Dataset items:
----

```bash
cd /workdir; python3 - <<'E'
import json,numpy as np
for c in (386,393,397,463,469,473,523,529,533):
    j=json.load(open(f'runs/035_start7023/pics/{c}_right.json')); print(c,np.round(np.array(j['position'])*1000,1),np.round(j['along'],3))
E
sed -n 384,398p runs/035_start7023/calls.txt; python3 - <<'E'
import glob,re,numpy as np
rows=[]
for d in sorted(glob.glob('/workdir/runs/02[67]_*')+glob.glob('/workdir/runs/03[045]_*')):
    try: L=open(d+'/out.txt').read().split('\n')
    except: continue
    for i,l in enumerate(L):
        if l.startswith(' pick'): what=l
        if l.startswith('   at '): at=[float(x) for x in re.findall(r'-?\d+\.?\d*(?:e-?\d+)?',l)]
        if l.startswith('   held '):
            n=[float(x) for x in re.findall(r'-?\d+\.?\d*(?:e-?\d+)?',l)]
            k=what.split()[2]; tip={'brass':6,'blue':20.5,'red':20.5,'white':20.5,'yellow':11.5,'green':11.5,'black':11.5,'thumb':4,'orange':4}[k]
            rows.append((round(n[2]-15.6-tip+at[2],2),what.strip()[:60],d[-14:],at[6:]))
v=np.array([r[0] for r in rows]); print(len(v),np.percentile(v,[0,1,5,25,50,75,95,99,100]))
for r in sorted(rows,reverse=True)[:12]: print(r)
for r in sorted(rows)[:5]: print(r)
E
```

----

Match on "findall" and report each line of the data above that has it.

        if l.startswith('   at '): at=[float(x) for x in re.findall(r'-?\d+\.?\d*(?:e-?\d+)?',l)]
            n=[float(x) for x in re.findall(r'-?\d+\.?\d*(?:e-?\d+)?',l)]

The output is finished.